“Dear old diary, please forgive me that
let you go same as memories diminish.” (Eno Siregar)
Dengan profesi saya kini
sebagai penulis di media, masa kecilku tidak kulalui dengan rajin menulis diary.
Buku bersampul karakter Disney
ini praktis sebagai awal mula saya rajin mengisi diary atau buku harian. Buku ini hadiah dari kakak tertua. Dimulai dari coretan iseng dari setiap tahun saya menuliskan
pencapaian tahunan dan resolusi, lalu semakin rajin kuisi ketika mengalami
kesendirian saat menjalani hari-hari diriku di perusahaan perminyakan Caltex
Rumbai, dalam kaitan tugas akhir sekaligus ikut ambil bagian dalam proyek
seorang ahli geologi asing di perusahaan tersebut.
Buku yang telah terisi penuh
itu kemudian lama tersimpan di suatu sudut kamar dan ‘kutemukan dan kuselamatkan’
ketika rumahku di Bogor direnovasi. Itu terjadi tahun lalu. Dan baru di tengah
malam hari ini saya membuka kembali lembaran-lembaran di dalamnya.
Lucu melihat tulisan tanganku
–yang sampai sekarang tidak disebut indah oleh ayah, ibu dan kakak-kakak
saya- dalam berbagai warna bolpen. Ada juga tempelan kliping gambar yang
kuanggap bagus dan kliping berita yang isinya -saat itu- menarik.

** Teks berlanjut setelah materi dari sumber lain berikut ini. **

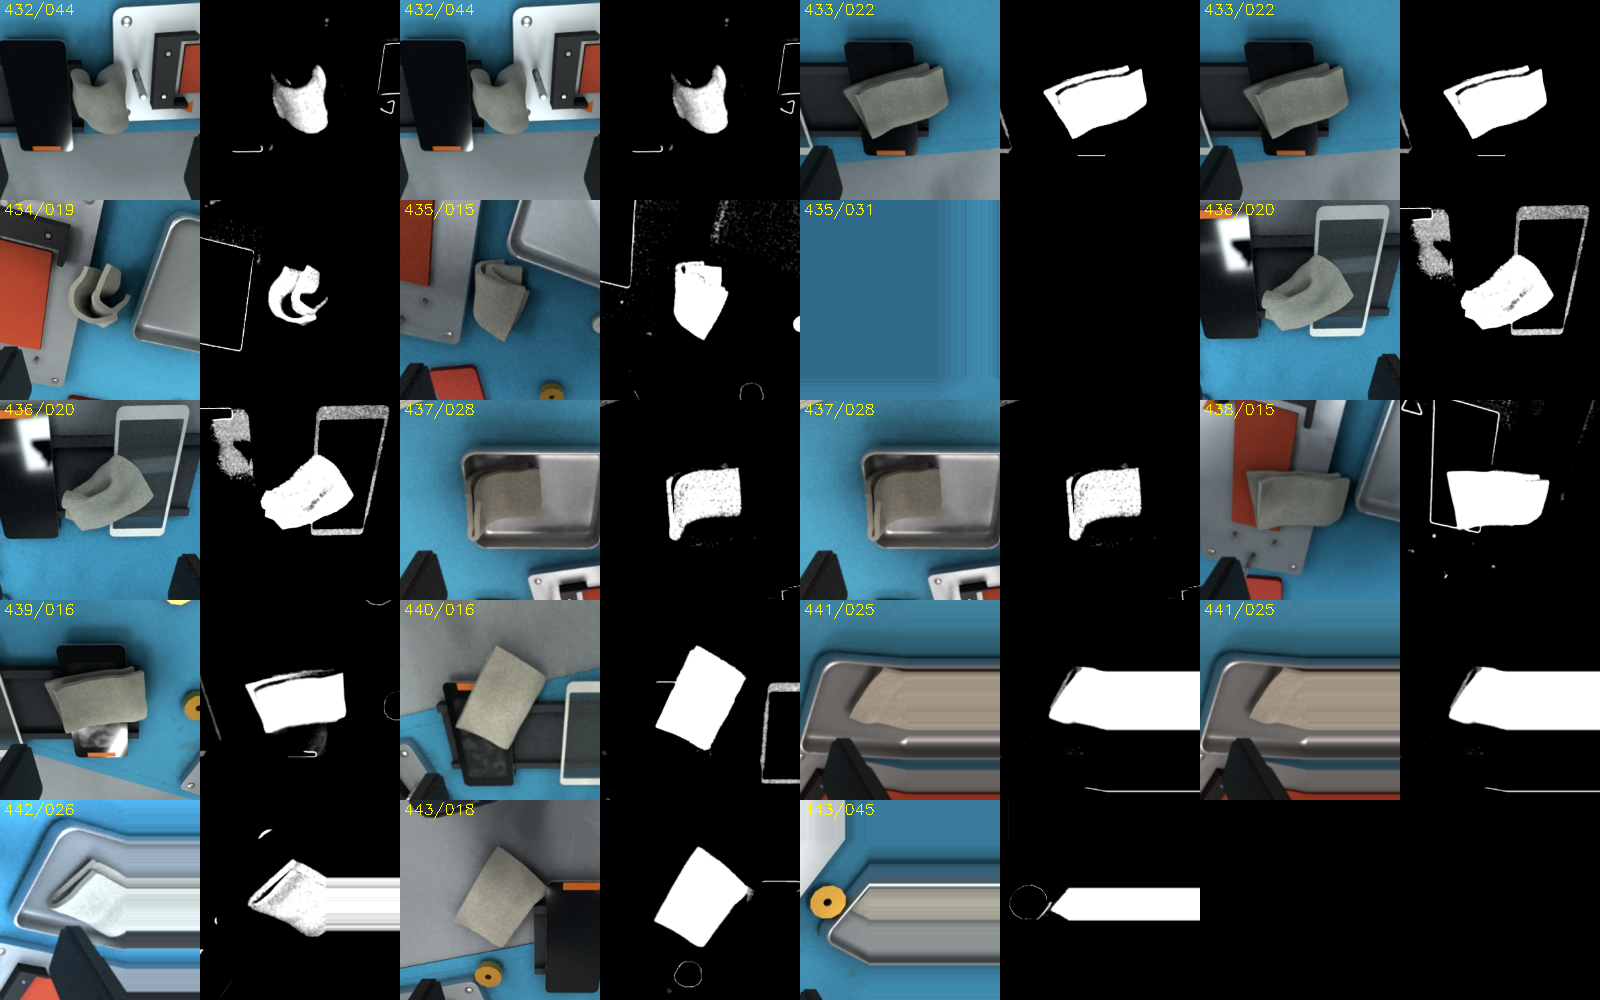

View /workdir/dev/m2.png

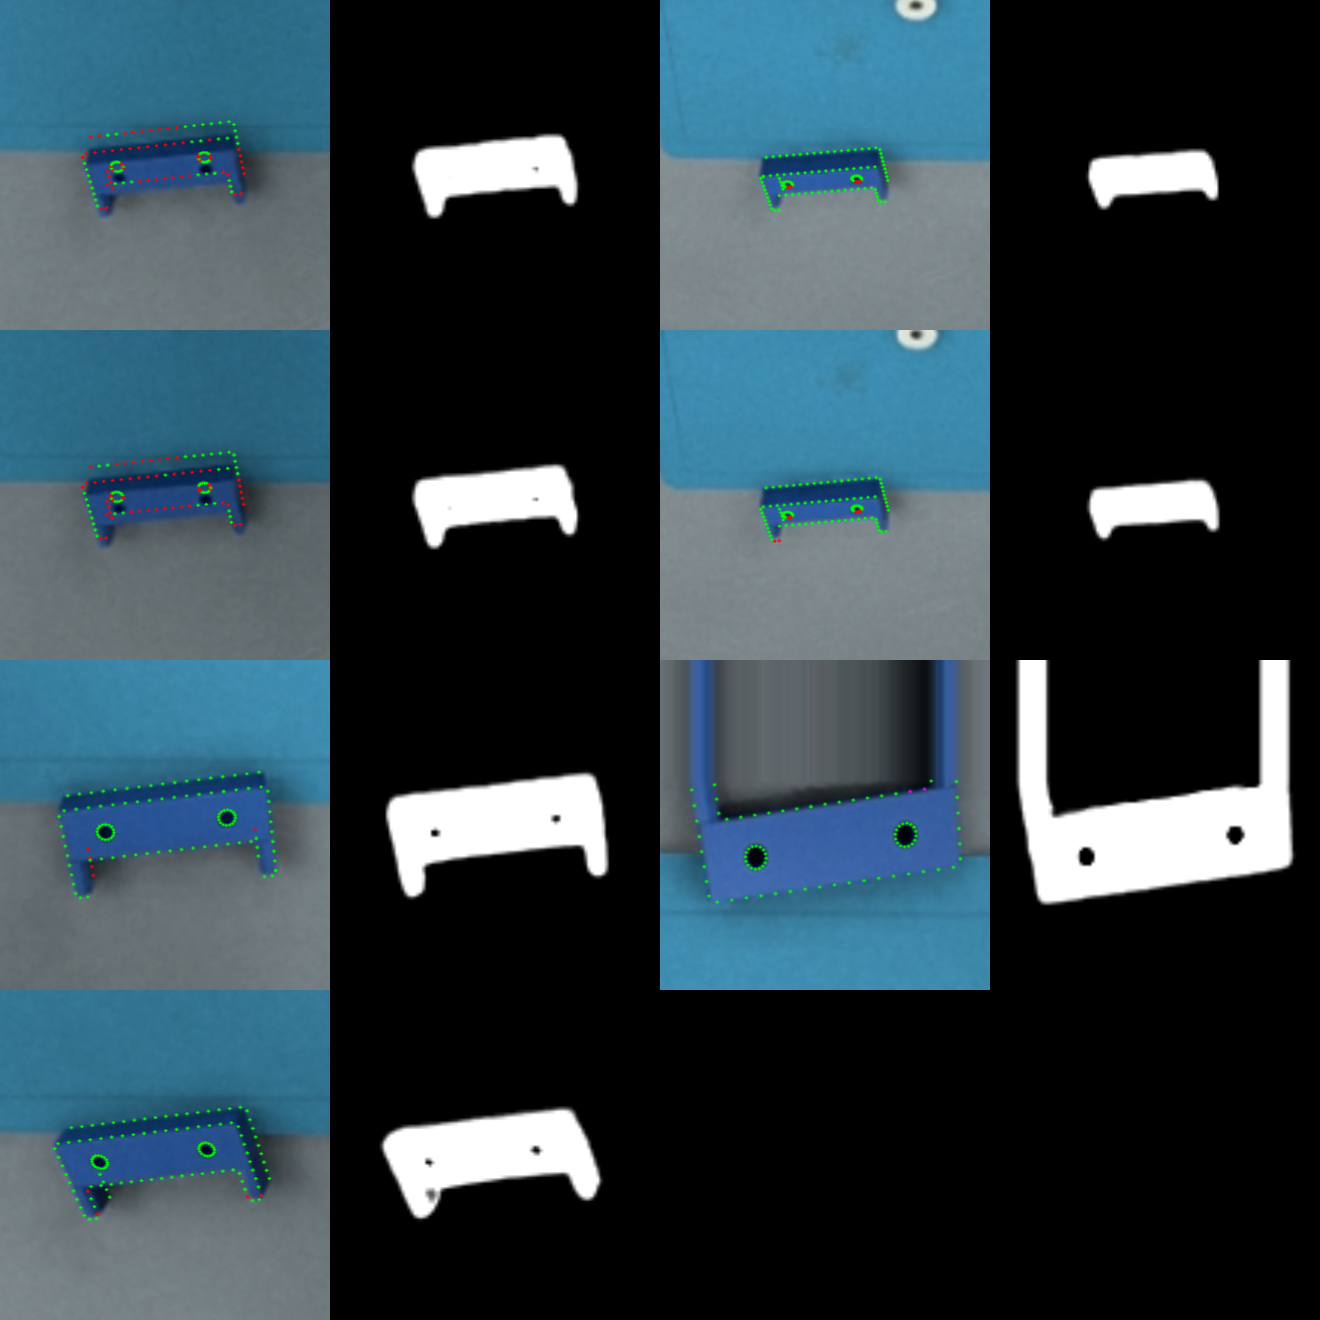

Lalu aku semakin menyimak isi
diary perdanaku. Ada kisah crush on heart di bangku sekolah, cerita
“I think I like him (someone I met in
Caltex)” sambil memikirkan yang di Jakarta, lalu lompatan cerita tentang sidang,
kemudian konsisten kuisi saat mulai bekerja sebagai wartawan di harian Investor
Daily.
Isi tulisanku ternyata semakin
bervariasi. Entah faktor karena pekerjaanku sebagai wartawan media cetak yang
notabene sebagian besar perlu menuangkan isi pikiran ke dalam bentuk bahasa
tertulis, atau karena memang saya semakin suka atas kegiatan menuliskan
pengalaman pribadi dan isi pikiran ke dalam lembaran kertas.
Tulisan di dalam diary semakin berkembang: cerita
pengalaman kerja, pikiran dan kejadian yang kualami, hingga kutipan kalimat
semangat dan tips karir yg kucomot dari majalah atau surat kabar. Ada kejar
target TOEFL, beasiswa dan sekolah. Impian mencicil rumah susun serta skema target “What
I would to be in the short, middle, and long-term”.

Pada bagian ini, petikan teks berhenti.